Querido caderno velho que, na ausência de alguém para conversar, farei de diário só por hoje.

As estrelas neon brilham no escuro do quarto vazio e silencioso. Recordações de um passado — não feliz, mas menos penoso — ao qual não posso mais voltar. As coisas eram mais simples quando as preocupações eram pouco mais do que me atrasar para voltar para casa e perder o jantar.

Do lado de fora da janela, escuto passos e gritos. Prestando um pouco de atenção, entendo que são sinal de felicidade, ao contrário do que pensei inicialmente ser. Me sinto mal por estar tão programado para presumir que as coisas ao meu redor sempre são e serão negativas. Não é difícil perceber que o problema se encontra em mim.

Se eu fosse inteligente, faria uma analogia a buracos negros. Diria que sou como eles, que sugo toda a luz que ousa pairar ao meu redor e faço com que ela suma como se nunca tivesse existido. Pensando melhor, seria um tanto quanto prepotente da minha parte me comparar a algo tão fascinante e atrativo.

Se ainda for usar algo relacionado a astronomia — não astrologia, entendo pouco de signos — talvez eu seja plutão. Plutão, que um dia já foi planeta, e depois de tantos anos feliz em manter sua posição, ainda que em último lugar e ainda que tão distante do centro de tudo, fora rebaixado. Sim, talvez eu seja como plutão. Aquele plutão que alguns consideram mais do que outros. Que já foi importante mas que agora afunda vagarosamente no esquecimento, deixado de lado pouco a pouco até pelos que antes pareciam ser os mais interessados. Talvez eu devesse mudar meu nome para plutão.

O celular, com a tela virada para baixo na expectativa de que não me incomode com a luz, vibra. Imagino toda a cena como uma série adolescente ou filme clichê. O principal está deitado em sua cama, encarando o teto e então os flashbacks começam. Algumas cenas de sua infância feliz começam a passar, dele próprio correndo e sorrindo numa grama verde, com a iluminação clara demais. Logo após, as lembranças são de algumas horas atrás onde seu relacionamento de alguns anos é abruptamente terminado sem mais explicações.

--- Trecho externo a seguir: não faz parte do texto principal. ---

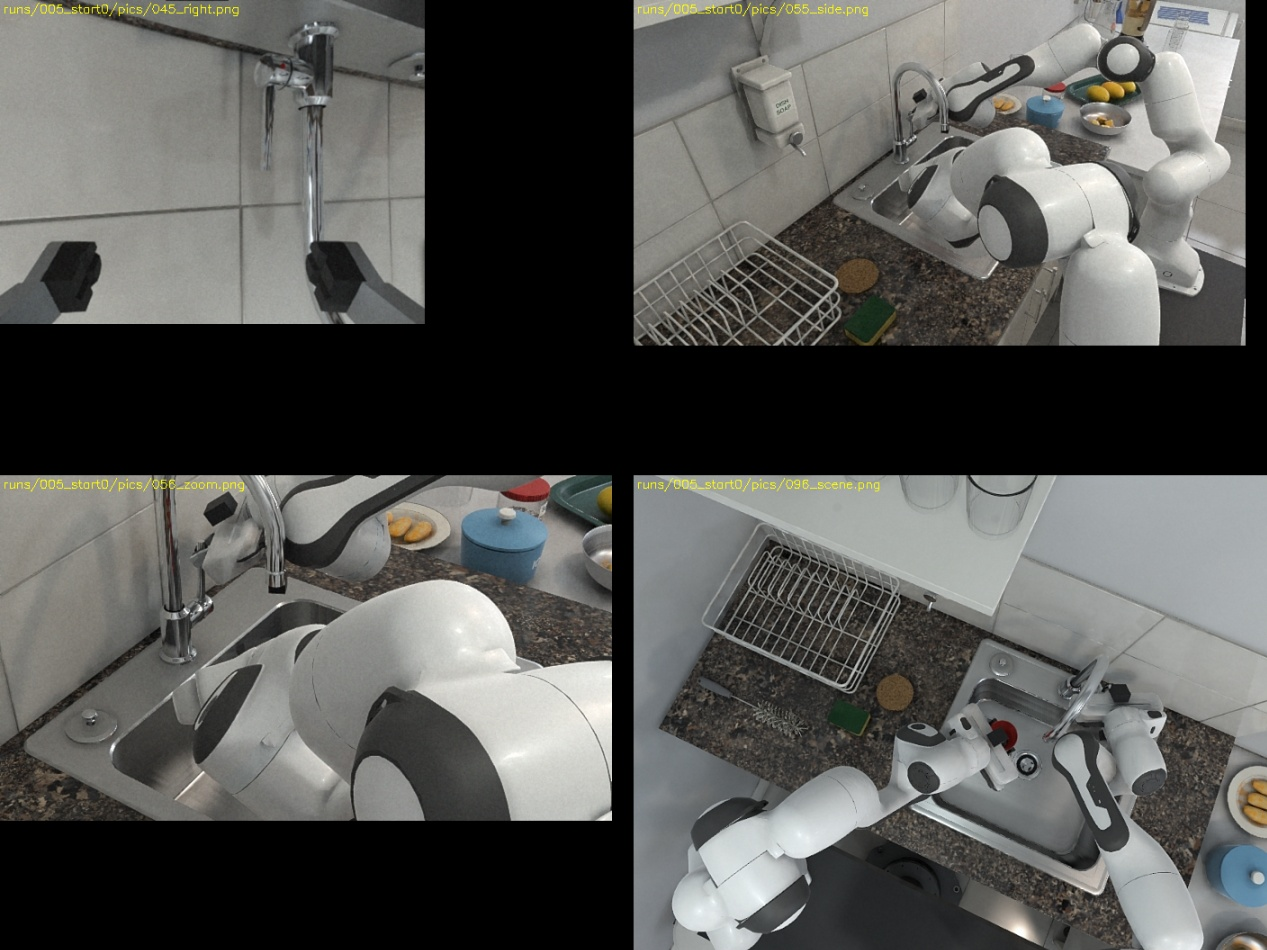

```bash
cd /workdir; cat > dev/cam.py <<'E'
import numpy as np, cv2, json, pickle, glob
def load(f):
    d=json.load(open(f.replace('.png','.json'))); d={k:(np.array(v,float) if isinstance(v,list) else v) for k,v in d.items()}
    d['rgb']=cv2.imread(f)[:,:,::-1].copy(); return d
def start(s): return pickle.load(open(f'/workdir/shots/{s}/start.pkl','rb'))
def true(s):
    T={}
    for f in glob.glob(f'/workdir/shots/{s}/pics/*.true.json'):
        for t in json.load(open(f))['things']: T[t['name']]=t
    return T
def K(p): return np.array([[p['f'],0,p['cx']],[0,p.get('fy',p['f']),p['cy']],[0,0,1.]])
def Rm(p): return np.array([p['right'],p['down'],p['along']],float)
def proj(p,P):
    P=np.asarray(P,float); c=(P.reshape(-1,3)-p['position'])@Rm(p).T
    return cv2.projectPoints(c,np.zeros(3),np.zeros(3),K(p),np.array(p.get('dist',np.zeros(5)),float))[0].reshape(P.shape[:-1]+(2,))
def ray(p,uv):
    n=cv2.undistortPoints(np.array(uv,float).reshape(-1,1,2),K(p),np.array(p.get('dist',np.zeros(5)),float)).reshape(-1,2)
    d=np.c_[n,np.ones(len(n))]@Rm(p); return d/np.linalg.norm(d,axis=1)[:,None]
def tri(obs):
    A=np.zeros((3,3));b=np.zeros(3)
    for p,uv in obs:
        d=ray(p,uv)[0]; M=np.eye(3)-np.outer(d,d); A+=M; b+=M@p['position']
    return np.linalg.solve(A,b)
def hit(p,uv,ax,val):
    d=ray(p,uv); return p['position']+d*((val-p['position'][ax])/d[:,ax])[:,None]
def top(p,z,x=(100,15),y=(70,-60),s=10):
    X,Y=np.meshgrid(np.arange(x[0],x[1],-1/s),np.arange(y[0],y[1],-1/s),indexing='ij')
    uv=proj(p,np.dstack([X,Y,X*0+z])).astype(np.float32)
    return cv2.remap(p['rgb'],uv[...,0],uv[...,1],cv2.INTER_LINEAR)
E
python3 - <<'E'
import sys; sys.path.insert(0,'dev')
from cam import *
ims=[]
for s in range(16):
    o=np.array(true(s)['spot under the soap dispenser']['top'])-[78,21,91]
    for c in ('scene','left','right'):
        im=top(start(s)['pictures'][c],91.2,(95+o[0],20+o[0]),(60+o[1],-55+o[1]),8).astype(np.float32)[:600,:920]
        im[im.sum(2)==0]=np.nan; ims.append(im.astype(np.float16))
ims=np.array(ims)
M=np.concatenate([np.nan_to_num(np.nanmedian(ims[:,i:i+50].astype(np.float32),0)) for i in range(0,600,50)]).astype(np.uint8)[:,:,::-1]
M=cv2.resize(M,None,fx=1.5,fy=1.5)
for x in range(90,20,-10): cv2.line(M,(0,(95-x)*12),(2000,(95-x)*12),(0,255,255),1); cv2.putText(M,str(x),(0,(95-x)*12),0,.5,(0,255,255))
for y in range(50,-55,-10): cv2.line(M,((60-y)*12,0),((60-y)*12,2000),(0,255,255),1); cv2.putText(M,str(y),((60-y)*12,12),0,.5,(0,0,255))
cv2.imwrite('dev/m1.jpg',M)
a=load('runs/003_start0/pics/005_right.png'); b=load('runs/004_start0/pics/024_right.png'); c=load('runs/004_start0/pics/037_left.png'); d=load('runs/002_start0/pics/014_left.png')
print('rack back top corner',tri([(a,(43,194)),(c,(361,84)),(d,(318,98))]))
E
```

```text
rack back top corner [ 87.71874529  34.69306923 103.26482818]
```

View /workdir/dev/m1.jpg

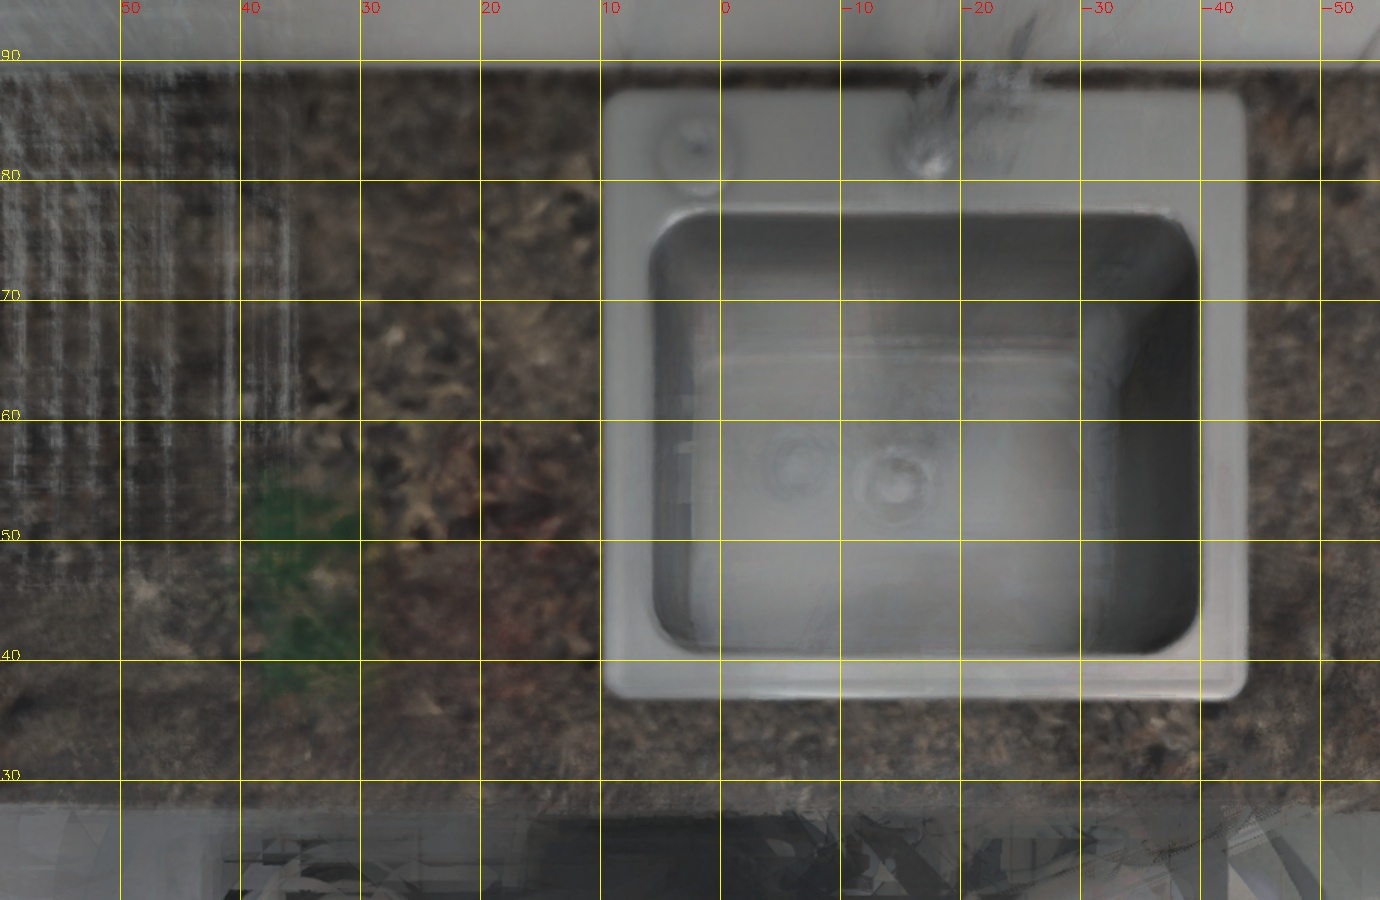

Se eu fosse o protagonista de um filme, a mensagem em meu celular agora seria um pedido de desculpas, ou até mesmo meu melhor amigo que sempre foi apaixonado por mim perguntando se quero sair para espairecer. Se fosse esse o caso, nós sairíamos e depois de uns meses estaríamos em um relacionamento feliz, nos perguntando o motivo de nunca termos nos visto como algo romântico antes.

Se fosse um clichê, eu não estaria aqui só por mim. O sentimento não seria de solidão e sim de tristeza. A dor seria de uma perda e não de um vazio. A dor seria em si uma dor, não seria um massivo e absoluto nada.

Pegando o celular, é como esperava. Apenas uma notificação de um aplicativo qualquer que sequer lembrava de ter instalado.